I was wondering if you could doublecheck this question please:
g) $\displaystyle y=2x$ and$\displaystyle y = 2x^2$
y = 4 and x = 2
How would I do this?
h)$\displaystyle y= 6 - x^2$ and $\displaystyle y = 4x +1 $
In case a graph helps...
g)$\displaystyle y=2x,y=2x^2$. The red line is $\displaystyle y=2x^2$ and the blue line is $\displaystyle y=2x$.
Clearly solutions are $\displaystyle x=0,1$
h)$\displaystyle y=6-x^2,y=4x+1$. The red line is $\displaystyle y=4x+1$ and the blue line is $\displaystyle y=6-x^2$.

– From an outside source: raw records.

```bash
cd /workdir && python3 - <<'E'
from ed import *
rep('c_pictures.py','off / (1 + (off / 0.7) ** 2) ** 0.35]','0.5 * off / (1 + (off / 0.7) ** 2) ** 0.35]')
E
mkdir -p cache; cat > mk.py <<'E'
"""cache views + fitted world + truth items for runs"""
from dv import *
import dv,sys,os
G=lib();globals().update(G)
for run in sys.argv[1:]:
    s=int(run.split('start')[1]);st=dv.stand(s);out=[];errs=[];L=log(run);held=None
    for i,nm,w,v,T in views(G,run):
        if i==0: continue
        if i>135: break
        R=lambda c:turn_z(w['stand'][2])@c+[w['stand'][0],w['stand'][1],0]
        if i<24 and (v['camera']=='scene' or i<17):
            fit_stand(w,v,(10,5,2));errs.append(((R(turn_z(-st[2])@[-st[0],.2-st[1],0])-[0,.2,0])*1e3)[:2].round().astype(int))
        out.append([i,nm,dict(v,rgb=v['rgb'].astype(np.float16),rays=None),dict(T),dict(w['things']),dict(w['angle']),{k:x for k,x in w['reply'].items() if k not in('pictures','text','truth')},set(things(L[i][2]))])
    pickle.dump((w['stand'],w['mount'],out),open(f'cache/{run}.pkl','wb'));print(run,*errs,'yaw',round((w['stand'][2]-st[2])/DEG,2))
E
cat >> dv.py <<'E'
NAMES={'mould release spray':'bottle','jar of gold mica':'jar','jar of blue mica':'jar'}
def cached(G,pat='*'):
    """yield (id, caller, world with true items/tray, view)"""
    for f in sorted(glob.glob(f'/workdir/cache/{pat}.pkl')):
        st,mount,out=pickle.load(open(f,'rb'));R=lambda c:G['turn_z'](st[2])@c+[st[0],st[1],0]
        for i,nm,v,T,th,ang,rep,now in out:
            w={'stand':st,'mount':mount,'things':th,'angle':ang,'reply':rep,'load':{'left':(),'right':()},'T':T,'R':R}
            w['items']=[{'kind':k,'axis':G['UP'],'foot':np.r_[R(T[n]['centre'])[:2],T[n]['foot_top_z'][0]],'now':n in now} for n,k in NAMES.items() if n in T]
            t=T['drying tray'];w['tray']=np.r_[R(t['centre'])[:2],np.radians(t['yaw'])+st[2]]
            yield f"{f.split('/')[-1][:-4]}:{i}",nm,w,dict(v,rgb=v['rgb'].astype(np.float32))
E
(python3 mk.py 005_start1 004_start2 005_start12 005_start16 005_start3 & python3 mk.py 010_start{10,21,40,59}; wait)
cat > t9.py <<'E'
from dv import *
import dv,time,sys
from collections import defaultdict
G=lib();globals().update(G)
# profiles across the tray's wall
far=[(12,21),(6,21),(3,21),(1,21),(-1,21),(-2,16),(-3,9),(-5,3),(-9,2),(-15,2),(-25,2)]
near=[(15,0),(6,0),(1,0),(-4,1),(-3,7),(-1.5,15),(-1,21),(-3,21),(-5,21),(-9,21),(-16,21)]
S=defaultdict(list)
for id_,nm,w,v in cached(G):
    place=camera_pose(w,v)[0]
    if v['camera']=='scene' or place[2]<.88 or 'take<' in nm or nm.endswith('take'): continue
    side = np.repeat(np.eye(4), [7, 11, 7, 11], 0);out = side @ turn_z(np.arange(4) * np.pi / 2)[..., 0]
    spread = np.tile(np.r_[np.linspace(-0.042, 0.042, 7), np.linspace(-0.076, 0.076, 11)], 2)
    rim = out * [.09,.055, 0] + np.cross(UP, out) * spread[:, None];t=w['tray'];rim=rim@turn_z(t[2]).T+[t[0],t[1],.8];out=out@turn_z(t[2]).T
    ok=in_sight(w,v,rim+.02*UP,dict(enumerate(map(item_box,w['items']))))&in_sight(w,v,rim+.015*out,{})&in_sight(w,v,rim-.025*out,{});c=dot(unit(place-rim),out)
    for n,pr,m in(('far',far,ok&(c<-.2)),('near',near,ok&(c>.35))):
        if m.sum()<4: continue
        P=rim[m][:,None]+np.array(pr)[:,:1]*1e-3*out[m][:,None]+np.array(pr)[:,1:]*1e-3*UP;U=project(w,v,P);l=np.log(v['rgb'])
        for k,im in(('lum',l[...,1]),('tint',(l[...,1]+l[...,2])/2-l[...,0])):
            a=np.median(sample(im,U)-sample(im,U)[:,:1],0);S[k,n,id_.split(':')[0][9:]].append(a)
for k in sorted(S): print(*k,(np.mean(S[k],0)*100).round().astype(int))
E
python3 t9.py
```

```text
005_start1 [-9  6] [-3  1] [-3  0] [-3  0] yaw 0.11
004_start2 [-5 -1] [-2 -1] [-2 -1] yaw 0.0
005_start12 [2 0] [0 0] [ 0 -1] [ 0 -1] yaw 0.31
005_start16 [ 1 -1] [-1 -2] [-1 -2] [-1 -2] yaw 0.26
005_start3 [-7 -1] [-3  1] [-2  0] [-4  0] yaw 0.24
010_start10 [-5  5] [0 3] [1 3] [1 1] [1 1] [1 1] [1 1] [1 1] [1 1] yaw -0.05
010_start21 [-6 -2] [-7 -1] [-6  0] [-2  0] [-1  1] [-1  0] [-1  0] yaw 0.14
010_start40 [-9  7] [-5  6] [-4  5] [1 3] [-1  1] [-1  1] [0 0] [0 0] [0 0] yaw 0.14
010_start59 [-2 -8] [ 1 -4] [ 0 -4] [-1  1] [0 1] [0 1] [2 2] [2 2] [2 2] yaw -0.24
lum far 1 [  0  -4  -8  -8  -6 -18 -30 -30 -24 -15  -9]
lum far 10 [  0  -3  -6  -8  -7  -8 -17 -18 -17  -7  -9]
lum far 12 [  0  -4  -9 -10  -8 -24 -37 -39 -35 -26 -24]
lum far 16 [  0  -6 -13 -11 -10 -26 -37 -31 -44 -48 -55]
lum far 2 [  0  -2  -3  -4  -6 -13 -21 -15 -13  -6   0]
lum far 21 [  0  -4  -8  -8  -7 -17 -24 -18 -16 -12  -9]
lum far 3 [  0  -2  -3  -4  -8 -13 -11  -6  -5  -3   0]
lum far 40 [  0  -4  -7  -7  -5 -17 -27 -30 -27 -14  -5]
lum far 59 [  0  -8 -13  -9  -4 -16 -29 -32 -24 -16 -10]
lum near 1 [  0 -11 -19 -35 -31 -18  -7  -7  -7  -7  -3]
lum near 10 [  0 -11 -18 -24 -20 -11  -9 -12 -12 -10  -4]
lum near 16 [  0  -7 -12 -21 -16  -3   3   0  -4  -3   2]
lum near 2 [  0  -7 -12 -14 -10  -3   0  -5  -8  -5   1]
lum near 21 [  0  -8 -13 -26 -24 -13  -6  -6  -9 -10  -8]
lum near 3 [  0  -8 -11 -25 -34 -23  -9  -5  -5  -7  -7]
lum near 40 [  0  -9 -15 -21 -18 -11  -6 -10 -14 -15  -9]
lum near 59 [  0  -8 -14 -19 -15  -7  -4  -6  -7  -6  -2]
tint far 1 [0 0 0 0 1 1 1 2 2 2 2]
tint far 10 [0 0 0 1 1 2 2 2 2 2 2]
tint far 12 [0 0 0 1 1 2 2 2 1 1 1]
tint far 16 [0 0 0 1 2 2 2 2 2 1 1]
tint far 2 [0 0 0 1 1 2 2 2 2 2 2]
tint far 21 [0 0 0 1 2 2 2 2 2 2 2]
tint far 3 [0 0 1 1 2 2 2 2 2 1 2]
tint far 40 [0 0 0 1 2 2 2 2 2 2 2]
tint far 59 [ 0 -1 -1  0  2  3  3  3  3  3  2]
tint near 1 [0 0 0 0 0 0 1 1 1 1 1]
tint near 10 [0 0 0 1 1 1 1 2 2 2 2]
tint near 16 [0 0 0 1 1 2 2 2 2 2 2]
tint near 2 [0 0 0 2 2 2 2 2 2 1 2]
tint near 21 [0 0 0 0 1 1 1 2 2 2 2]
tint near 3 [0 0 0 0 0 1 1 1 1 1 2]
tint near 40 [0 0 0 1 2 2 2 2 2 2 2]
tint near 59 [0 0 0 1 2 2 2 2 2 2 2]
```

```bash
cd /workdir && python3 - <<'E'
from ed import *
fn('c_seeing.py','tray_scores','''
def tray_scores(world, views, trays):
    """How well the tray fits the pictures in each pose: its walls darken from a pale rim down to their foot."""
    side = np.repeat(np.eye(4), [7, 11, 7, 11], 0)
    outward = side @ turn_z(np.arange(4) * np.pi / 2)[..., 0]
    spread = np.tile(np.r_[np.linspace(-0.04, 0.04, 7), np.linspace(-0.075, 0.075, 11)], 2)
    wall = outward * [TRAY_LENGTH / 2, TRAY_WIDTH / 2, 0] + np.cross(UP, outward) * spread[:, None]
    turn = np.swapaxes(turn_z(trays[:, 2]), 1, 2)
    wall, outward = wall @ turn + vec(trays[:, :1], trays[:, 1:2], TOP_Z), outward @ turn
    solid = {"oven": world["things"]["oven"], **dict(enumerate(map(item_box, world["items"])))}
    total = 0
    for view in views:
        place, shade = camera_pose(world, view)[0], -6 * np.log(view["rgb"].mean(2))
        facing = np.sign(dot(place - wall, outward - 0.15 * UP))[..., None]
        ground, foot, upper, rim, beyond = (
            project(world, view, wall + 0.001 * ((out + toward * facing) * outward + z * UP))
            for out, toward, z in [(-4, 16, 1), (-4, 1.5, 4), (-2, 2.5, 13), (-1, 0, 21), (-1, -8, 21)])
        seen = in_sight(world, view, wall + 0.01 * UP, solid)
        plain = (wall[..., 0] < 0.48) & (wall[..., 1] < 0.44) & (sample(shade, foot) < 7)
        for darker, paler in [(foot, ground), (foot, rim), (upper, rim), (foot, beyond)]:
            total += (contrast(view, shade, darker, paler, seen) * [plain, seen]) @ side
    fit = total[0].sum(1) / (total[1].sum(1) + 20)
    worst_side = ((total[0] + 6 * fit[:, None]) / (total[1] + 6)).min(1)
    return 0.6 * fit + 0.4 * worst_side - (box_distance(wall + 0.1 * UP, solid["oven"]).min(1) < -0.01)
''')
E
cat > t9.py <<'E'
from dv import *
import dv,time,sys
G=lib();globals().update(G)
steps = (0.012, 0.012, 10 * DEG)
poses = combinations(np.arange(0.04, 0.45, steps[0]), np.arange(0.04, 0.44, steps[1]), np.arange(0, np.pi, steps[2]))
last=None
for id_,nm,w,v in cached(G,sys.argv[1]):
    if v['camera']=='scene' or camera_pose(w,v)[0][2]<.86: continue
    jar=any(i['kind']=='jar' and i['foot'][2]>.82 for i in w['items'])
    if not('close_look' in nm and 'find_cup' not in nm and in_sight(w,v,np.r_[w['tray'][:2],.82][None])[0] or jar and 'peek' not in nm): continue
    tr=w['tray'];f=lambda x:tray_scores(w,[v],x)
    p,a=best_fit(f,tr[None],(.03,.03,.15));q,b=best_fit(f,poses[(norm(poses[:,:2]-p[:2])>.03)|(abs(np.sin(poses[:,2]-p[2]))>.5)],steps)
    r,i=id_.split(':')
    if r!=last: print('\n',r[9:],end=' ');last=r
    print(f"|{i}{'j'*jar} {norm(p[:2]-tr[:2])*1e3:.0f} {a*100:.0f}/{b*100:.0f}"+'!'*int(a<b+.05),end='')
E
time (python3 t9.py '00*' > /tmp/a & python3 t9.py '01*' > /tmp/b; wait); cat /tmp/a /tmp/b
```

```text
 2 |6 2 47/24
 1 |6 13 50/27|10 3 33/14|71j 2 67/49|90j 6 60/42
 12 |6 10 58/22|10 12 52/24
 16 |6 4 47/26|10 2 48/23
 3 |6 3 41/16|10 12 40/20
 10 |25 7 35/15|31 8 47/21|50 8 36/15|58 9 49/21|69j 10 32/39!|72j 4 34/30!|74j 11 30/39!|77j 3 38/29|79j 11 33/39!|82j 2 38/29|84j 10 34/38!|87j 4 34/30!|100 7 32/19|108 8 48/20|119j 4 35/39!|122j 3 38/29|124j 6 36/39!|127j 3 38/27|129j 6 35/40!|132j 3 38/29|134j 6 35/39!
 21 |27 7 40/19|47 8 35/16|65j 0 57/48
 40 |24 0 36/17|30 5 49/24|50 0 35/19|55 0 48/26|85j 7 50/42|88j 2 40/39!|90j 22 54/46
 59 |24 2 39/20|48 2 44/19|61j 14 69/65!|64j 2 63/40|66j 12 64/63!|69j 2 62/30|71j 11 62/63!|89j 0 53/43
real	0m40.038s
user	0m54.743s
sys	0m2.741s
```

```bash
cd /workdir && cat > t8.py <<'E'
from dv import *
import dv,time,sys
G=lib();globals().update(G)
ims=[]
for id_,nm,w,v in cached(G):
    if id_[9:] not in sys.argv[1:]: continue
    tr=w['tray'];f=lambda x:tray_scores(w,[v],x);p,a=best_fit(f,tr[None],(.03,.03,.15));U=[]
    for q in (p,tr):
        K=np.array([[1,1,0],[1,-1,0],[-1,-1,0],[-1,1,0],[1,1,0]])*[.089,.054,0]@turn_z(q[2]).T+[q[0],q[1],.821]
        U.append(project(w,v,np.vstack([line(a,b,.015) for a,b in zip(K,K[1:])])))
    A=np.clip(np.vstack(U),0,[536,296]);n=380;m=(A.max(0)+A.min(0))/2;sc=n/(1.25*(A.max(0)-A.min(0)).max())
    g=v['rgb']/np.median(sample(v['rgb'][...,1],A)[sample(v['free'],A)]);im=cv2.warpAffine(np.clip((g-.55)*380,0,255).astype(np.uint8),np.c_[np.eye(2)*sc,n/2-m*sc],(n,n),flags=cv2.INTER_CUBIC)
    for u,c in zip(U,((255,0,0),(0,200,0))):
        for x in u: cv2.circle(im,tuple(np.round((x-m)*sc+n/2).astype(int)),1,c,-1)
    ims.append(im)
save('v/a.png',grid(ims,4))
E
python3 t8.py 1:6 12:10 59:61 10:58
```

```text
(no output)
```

Clearly solutions are $\displaystyle x=1,-5$
The value of y can be calculated just by substituting the value of x or by the graph.
Yet another way to do (g): $\displaystyle y=2x$ and $\displaystyle y=2x^2$:
If x and y are not 0, $\displaystyle \frac{y}{y}= /frac{2x^2}{2x}$, [tex]1= x[/itex]. And if x= 1, what is y?
That was "if x and y are not 0". It is easy to check that y is 0 if and only if x is and x= y= 0 satifies both equations.